LEE PATTERSON: Good afternoon. Thank you so much for spending some time with us. Third trip back to the Buick Open. First two were Top-10s. Maybe just a couple of thoughts about what you saw on the course today and how you feel heading into the tournament; then we will open it up for questions.

TIGER WOODS: Well, I thought the golf course was a little bit wet today, obviously, with the rain, but the greens were extremely smooth which they were every year here. That is one of the reasons we all come here. I have had some pretty good success here. I have played well, and just -- this golf course, you need to drive the golf ball well. That is one of the things that I enjoy about playing this golf course. Also kind of neat going out there and playing and teeing off at the same time with the group on 10 and seeing them around for 18 holes - a little bit different. But today -- I played all right today. I broke 80 which was good. Looking forward to tomorrow.

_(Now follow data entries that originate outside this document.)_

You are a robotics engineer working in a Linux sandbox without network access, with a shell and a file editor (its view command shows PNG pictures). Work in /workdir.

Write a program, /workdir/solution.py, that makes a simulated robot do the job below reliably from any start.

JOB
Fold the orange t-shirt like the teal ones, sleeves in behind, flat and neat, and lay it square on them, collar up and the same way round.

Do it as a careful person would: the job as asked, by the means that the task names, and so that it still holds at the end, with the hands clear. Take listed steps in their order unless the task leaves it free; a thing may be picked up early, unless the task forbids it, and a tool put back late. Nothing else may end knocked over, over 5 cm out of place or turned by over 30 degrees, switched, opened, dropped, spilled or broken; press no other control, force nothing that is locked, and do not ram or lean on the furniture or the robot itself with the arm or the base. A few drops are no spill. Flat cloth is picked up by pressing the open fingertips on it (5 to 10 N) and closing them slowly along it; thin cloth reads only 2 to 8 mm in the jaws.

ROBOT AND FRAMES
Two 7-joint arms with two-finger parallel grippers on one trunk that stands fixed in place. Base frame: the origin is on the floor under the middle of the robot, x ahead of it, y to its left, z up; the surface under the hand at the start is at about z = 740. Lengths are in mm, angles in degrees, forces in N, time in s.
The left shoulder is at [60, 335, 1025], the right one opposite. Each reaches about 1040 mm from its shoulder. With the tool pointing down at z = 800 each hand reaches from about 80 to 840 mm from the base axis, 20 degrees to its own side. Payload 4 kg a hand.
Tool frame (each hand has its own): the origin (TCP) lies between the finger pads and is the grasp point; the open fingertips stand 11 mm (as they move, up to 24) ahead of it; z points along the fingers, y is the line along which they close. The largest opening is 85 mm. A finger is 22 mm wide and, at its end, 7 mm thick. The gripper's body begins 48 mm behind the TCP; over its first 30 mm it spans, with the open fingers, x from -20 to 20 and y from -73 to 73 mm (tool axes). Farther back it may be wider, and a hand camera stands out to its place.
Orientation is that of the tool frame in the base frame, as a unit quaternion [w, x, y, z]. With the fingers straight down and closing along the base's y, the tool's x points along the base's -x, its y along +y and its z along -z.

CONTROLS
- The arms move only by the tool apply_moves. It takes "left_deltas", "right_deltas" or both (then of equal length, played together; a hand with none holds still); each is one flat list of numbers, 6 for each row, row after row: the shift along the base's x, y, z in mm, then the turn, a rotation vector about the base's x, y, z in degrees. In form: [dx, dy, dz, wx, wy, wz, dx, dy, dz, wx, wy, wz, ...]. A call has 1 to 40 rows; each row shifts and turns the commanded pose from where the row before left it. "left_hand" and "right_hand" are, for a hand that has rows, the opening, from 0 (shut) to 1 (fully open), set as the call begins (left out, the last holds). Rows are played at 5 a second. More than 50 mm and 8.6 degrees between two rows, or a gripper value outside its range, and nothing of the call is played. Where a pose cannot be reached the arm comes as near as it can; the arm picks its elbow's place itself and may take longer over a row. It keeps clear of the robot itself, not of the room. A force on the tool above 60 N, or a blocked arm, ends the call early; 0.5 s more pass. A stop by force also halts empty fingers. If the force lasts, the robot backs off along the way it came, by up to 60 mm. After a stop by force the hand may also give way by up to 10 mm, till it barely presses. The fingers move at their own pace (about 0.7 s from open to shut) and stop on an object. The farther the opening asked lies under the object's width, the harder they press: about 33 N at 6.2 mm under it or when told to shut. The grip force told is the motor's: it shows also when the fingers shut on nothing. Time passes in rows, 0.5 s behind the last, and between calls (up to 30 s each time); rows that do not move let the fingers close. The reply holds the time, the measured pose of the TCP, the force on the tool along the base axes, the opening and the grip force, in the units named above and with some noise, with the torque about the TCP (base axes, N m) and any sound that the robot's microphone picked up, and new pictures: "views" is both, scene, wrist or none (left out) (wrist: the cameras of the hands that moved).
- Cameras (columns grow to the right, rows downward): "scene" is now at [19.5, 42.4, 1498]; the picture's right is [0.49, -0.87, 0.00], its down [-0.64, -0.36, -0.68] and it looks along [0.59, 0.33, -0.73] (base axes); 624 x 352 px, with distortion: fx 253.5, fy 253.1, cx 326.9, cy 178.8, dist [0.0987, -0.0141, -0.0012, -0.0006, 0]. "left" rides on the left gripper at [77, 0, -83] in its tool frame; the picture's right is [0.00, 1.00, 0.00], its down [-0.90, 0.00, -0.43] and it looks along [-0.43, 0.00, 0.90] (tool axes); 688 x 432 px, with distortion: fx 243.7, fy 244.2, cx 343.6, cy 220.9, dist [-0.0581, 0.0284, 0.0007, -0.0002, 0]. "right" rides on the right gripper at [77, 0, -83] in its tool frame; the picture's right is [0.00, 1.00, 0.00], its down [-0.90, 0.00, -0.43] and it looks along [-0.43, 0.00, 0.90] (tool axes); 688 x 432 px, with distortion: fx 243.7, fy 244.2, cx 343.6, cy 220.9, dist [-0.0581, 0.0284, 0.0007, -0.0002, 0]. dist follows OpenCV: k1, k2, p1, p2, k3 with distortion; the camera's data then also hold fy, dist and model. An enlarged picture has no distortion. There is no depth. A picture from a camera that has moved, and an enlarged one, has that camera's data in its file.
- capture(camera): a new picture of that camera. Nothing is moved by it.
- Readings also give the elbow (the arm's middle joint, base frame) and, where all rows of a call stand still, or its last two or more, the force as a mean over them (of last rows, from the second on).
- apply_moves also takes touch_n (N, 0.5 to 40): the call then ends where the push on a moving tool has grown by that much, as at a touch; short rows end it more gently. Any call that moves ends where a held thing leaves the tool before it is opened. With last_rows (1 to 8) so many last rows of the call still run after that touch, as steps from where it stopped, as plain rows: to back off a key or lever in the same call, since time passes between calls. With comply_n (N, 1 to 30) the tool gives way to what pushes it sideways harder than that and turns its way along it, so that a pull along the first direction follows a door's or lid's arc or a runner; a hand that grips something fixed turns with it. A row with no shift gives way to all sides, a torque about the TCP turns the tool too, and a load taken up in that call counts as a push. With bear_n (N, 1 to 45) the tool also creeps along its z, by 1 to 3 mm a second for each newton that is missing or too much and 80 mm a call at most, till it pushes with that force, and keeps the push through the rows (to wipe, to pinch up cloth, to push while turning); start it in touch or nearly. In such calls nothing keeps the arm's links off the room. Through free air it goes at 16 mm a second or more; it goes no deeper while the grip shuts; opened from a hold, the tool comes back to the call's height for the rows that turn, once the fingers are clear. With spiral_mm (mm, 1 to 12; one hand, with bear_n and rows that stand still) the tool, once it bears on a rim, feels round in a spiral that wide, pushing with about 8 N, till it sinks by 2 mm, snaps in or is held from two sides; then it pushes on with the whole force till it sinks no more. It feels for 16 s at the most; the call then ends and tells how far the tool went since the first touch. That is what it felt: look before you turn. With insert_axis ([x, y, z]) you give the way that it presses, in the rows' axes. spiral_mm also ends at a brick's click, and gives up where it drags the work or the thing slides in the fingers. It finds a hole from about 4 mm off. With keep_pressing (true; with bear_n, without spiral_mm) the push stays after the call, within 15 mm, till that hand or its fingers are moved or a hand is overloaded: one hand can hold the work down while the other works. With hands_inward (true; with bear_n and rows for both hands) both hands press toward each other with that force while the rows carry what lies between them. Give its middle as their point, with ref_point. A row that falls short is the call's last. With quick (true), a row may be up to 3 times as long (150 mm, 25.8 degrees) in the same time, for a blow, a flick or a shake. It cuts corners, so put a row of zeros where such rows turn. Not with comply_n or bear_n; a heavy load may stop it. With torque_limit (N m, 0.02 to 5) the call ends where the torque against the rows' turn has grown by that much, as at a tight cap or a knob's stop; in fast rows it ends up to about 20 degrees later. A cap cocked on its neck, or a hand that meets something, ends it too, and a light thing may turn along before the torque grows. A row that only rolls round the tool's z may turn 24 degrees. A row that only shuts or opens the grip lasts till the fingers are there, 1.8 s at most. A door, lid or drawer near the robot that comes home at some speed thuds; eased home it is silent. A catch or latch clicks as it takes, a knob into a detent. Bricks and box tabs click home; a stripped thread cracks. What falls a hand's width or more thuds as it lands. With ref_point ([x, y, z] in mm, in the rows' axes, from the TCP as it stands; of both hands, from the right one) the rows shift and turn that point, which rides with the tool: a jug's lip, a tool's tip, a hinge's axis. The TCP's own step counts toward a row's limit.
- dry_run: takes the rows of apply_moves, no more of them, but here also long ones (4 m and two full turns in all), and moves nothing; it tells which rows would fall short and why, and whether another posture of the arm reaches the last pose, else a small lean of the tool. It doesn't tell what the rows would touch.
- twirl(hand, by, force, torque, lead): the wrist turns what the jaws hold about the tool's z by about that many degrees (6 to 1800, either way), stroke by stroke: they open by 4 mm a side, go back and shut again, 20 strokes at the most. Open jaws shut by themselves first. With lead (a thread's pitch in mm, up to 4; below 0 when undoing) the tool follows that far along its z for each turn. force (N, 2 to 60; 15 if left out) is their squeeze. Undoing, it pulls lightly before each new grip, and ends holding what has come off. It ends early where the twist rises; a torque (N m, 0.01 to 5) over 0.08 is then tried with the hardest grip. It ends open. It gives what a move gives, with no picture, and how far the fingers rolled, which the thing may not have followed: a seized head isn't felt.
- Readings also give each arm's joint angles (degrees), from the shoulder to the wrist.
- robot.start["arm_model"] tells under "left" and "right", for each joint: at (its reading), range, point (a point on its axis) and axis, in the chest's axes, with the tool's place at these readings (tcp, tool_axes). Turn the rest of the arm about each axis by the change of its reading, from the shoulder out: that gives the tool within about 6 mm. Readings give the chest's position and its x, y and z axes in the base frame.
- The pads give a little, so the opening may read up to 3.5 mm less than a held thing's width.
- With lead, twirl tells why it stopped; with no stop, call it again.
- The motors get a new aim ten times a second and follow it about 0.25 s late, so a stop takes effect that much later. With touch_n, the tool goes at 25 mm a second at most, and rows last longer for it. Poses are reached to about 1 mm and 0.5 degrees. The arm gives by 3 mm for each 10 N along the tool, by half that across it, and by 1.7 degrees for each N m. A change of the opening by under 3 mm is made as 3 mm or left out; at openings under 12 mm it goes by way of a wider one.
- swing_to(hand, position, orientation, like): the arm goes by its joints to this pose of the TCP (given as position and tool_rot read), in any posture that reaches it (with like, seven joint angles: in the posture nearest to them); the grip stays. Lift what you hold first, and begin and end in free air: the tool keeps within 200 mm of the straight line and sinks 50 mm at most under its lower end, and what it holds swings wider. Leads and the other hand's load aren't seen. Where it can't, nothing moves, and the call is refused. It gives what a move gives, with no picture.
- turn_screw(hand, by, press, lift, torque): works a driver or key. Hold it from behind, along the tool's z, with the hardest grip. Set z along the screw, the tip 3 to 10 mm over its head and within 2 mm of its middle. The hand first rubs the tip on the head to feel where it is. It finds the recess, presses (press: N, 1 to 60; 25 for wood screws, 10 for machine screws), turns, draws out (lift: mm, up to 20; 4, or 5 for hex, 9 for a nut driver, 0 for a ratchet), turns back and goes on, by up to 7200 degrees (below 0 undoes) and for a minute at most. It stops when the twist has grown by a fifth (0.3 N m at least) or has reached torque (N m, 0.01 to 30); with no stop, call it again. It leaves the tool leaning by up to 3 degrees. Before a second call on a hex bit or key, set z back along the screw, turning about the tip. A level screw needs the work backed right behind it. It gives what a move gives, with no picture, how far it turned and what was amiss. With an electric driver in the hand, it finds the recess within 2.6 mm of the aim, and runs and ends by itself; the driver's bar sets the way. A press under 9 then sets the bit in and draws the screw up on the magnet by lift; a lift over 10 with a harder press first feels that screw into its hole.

LEE PATTERSON: Any questions?

Q. Obviously (inaudible) Tigermania --

TIGER WOODS: Be honest with you, I don't know. It really didn't die down as much as people thought it did in 1997, 1998 and came right back up again. But that is just the way it goes. It is going to go up-and-down, ebb and flow; that is just the way success is.

Q. (inaudible)

TIGER WOODS: I think any time you have a runaway, it is intriguing to watch, just to see what they are going to do. They are going to come back to the field or push on, go forward. And it is intriguing. And I have always been interested in tournaments where guys do run away from it, from the field, just because of the fact that -- how they are going to do it; are they going to keep making birdies or are the guys going to come get him - just plays for a different type of plot, but it is hard for me to say exactly why. Maybe that is part of it; might be something else, I don't know.

Q. (inaudible)

TIGER WOODS: You asked me that twice and I really don't know. We will see what happens.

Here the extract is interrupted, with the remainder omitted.